Comparing the two methods when it comes to the Photochemical Transformation of Methyl Coumalate reveals the substantial efficiencies and economies that can be accrued from flow chemistry.
The photochemical transformation of methyl coumalate to the pyrone via electrocyclisation has been shown in the total synthesis of a range of Piperarborenines by Prof. Phil Baran's group (1)(2). Baran et al performed the photochemical reaction under traditional batch conditions irradiating his reaction in a jacketed quartz immersion well with a pyrex filtered 450W mercury lamp. Studies carried out by Prof. Reva show this transformation to be wavelength dependant with wavelengths >295nm necessary to prevent side reactions occurring(3).

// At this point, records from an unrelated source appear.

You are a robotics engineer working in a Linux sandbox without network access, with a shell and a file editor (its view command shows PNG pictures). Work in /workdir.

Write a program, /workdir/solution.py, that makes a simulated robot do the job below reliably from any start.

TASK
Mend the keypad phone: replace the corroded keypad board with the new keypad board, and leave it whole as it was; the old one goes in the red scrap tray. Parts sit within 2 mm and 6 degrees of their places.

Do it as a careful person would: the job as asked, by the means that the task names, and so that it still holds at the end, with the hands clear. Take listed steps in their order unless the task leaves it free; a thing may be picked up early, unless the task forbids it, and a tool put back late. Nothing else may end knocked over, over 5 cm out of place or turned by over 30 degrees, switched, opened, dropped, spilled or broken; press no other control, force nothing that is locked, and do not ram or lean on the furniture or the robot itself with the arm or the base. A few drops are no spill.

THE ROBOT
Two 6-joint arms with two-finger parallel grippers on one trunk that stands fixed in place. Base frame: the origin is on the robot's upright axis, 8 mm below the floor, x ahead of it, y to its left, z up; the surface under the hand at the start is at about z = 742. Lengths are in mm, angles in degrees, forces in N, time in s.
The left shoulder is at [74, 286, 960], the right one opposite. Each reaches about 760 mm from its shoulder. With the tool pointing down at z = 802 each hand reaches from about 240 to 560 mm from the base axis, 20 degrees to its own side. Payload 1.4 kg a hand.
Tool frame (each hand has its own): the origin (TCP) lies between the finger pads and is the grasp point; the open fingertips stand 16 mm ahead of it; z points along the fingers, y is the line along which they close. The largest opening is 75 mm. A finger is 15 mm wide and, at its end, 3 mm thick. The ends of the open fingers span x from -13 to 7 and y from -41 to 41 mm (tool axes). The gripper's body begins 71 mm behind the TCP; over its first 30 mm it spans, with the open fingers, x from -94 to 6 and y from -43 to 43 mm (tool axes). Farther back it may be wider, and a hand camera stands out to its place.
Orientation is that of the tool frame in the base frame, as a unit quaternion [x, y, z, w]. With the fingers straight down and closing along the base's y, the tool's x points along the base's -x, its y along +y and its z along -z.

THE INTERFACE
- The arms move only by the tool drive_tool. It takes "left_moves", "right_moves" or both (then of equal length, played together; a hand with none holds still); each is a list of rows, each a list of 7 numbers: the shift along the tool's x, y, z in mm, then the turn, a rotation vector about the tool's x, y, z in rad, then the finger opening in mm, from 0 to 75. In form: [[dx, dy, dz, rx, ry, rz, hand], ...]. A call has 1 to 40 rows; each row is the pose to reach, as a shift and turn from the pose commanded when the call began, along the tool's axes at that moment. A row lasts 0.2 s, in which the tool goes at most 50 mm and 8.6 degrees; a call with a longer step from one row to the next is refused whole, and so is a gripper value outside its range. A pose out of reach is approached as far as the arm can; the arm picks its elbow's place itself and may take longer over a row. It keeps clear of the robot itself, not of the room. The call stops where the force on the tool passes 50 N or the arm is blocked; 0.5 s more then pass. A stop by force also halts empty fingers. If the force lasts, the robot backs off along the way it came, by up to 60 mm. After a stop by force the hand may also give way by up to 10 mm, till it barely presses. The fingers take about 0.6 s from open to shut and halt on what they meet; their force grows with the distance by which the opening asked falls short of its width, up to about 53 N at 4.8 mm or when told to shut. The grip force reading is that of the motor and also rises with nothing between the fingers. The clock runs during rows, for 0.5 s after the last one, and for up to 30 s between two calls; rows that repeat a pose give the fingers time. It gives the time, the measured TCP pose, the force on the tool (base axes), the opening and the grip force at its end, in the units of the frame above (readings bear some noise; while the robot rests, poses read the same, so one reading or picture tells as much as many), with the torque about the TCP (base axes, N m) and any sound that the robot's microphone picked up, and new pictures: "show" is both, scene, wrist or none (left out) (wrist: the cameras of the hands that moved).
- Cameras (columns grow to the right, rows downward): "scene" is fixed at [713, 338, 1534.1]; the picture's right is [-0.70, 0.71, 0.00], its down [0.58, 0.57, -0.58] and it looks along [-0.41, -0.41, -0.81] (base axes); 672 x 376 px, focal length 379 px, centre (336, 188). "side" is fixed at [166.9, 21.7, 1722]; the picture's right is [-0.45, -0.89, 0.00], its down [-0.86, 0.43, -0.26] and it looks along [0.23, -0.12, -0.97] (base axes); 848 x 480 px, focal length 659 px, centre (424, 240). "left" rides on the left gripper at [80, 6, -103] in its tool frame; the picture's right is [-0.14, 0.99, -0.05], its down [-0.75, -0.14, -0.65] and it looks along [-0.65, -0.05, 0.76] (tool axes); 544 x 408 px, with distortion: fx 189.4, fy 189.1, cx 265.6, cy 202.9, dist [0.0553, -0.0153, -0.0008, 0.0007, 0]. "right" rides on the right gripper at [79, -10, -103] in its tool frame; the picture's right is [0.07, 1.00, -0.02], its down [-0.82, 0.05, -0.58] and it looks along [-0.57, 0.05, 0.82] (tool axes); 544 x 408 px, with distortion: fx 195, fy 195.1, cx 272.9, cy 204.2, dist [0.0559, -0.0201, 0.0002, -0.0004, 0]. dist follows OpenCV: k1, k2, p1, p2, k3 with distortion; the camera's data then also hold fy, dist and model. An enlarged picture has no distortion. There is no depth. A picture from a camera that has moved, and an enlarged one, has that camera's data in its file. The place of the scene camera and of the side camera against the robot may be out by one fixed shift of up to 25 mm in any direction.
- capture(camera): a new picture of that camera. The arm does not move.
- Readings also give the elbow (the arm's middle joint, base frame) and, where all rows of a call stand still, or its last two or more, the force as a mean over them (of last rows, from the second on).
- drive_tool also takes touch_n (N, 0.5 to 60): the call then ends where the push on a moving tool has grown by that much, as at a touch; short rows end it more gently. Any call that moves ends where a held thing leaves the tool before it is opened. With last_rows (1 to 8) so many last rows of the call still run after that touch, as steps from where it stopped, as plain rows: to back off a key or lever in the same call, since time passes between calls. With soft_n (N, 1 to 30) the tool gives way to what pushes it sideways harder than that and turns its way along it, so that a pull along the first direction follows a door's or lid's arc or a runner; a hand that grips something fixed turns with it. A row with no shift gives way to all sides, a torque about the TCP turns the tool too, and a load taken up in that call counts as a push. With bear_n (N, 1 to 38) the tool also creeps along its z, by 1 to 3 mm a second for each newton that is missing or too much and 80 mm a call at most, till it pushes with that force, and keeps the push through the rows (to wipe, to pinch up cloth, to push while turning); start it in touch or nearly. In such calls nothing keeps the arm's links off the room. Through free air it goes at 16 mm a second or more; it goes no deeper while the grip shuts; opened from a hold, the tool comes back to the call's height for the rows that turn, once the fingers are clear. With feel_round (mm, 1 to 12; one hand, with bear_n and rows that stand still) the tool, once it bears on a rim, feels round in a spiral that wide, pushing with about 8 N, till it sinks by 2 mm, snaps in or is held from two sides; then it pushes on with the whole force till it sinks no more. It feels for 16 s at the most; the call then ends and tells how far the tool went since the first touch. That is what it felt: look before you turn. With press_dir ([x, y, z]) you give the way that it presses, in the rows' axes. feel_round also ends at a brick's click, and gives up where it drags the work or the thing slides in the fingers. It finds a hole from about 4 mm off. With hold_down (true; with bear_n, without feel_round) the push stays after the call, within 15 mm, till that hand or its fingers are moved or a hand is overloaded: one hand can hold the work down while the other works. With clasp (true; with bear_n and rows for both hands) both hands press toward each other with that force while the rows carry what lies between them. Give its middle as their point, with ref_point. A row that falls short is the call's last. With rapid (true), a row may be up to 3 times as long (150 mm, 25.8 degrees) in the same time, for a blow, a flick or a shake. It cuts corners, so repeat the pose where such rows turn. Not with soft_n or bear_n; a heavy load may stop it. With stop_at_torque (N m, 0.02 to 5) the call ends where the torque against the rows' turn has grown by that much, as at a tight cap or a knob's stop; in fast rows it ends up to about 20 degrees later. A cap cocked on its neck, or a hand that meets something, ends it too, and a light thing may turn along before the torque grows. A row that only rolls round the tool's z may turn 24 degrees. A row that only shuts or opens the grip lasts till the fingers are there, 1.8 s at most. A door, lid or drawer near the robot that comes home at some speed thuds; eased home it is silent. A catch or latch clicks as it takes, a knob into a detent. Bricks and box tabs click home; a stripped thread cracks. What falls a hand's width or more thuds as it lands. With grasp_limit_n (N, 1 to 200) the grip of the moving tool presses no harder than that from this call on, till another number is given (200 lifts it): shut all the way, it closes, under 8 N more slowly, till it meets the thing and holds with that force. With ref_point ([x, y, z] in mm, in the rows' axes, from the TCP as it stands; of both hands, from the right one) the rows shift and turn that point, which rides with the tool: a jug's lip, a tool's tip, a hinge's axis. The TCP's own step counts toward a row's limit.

Vapourtec's Application Note 37 demonstrates the advantages of performing this reaction under continuous photochemical conditions using the UV-150 reactor and highlights the important effects of wavelength filtering and temperature control on reaction outcomes.
Vapourtec MD Duncan Guthrie concluded: "Making a like for like comparison between flow and batch is not always possible but there are clear advantages of a flow approach with this particular reaction.
"To manufacture the same 1 gram of material we recorded an eight fold decrease in reaction times, an eight fold decrease in the amount of solvent used, a thirty fold decrease in the energy consumed by the lamp.
"A continuous photochemical approach is revealed to be a much more attractive and greener method.
"The unique and easy-to-use design of the UV-150 gives access to photochemistry that is not readily available to most chemists. This safe and convenient tool now gives chemists the ability to start to think photo-retrosynthetically, develop new synthetic routes and opens up novel chemical space and molecules."